Sikil P’ak is a traditional Mayan salsa made with toasted pumpkin seeds (pepitas), roasted tomatoes, and fresh herbs. This thick, dip-like salsa has a nutty, savory flavor with a hint of smokiness — perfect as a party dip, taco topping, or spread for grilled meats and veggies.


Ingredients

Units Scale

1 cup raw, hulled pumpkin seeds (pepitas)

2 medium Roma tomatoes

1 small white onion, peeled and halved

1 garlic clove, peeled

1 jalapeño or habanero (optional, to taste)

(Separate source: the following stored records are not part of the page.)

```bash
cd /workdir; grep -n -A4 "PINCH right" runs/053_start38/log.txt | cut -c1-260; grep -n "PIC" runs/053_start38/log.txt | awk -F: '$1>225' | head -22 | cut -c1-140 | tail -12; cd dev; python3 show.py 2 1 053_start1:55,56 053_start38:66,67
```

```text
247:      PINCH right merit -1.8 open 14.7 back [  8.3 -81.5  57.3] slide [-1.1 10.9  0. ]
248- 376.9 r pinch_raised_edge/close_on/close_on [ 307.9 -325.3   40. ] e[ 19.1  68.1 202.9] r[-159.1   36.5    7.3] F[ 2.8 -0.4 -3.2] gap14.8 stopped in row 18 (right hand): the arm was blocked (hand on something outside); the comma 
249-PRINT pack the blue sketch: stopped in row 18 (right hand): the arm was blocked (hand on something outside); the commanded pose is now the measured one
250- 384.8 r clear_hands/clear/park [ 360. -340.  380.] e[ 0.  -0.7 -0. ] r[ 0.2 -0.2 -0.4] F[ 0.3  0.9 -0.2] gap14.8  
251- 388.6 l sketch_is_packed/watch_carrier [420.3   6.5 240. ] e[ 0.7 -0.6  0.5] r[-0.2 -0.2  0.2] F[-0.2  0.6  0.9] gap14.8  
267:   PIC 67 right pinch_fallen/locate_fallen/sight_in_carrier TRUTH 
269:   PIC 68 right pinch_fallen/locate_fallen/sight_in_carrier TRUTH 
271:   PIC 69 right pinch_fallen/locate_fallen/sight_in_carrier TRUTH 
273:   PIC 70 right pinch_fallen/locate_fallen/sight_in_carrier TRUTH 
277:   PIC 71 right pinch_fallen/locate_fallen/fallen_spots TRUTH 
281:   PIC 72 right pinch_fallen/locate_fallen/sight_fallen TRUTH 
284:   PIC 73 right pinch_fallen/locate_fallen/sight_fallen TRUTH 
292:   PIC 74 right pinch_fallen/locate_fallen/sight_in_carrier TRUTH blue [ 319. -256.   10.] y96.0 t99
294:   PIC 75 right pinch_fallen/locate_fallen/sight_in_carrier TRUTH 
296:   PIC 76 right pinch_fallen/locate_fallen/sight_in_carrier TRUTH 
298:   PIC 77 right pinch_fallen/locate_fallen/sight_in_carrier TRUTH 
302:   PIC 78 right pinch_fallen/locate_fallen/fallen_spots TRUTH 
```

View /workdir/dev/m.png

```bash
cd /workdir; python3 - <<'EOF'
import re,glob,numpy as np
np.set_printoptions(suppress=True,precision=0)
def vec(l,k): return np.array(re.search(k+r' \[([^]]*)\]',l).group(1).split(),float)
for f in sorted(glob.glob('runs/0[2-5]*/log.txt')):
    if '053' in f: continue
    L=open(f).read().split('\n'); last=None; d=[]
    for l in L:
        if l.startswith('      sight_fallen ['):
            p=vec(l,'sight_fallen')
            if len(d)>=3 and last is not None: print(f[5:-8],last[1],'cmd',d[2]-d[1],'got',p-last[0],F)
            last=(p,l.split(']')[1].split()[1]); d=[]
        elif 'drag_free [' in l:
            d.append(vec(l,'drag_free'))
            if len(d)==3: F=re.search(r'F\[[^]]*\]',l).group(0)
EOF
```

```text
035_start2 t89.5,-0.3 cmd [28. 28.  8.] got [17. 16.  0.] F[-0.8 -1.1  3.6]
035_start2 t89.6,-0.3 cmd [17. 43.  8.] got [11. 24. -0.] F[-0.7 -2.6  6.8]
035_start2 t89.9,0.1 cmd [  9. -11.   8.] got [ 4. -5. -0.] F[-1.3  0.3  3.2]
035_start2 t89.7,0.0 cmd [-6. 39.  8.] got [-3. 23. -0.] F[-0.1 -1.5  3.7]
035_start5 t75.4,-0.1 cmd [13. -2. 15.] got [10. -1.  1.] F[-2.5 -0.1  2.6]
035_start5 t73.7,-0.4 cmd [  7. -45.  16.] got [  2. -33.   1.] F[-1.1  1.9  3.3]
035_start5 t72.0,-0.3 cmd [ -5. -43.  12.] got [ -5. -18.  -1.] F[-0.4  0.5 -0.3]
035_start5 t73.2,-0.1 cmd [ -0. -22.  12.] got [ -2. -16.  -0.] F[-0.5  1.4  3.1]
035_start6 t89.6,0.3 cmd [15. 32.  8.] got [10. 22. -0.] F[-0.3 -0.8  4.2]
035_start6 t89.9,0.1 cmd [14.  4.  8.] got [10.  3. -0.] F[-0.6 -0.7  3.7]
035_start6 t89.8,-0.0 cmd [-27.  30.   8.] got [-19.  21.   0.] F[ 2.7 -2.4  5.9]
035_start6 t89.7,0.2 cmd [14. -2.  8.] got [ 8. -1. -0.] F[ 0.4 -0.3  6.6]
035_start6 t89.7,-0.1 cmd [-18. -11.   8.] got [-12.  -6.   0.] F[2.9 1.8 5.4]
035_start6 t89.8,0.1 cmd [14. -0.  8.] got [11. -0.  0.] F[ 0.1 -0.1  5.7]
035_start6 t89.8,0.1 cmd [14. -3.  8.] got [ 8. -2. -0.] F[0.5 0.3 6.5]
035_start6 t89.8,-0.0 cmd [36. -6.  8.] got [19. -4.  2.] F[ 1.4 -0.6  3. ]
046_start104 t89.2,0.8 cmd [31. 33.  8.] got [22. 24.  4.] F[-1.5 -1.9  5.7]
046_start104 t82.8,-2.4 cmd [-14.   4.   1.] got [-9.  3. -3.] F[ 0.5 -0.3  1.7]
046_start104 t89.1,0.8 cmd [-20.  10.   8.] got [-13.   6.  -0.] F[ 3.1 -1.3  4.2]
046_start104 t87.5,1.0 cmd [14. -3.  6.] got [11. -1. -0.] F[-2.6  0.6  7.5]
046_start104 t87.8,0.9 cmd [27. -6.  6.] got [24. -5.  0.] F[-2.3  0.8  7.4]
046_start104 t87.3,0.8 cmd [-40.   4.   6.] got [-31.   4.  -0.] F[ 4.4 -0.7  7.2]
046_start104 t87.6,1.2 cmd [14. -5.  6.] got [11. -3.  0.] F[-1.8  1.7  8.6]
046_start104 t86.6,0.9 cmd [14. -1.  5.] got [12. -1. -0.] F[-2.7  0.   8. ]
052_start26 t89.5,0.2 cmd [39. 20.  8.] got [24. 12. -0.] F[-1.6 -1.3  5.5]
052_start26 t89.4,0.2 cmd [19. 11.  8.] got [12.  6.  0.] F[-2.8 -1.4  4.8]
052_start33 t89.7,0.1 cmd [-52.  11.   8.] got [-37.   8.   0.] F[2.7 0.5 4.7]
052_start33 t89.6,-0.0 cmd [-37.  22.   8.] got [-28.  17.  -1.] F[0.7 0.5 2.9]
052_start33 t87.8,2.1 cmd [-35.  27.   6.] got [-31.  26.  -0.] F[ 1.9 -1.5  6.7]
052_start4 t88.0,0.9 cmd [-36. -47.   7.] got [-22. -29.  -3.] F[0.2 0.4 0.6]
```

1/4 cup fresh cilantro leaves

Juice of 1 lime

Salt to taste

1/41/3 cup water (as needed for consistency)


Instructions

Toast the pumpkin seeds: In a dry skillet over medium heat, toast the pepitas until golden, puffed, and fragrant — about 5–7 minutes. Stir frequently and don’t let them burn. Let cool.

 

Char the vegetables: Roast the tomatoes, onion, garlic, and chili (if using) in a dry skillet or under the broiler until lightly blackened in spots and softened. Let cool slightly.

 

Blend: In a food processor or blender, combine the toasted pumpkin seeds, roasted vegetables, cilantro, lime juice, and a generous pinch of salt. Pulse until mostly smooth but still textured. Add water a little at a time to reach your desired consistency.

 

Taste and adjust: Add more salt, lime juice, or chili as needed. Serve at room temperature or slightly chilled.


Notes

Traditionally served thick and scoopable, not watery.

 

Can be made ahead — store in the fridge for up to 5 days.

 

Delicious with tortilla chips, tacos, grilled chicken, roasted veggies, or as a sandwich spread.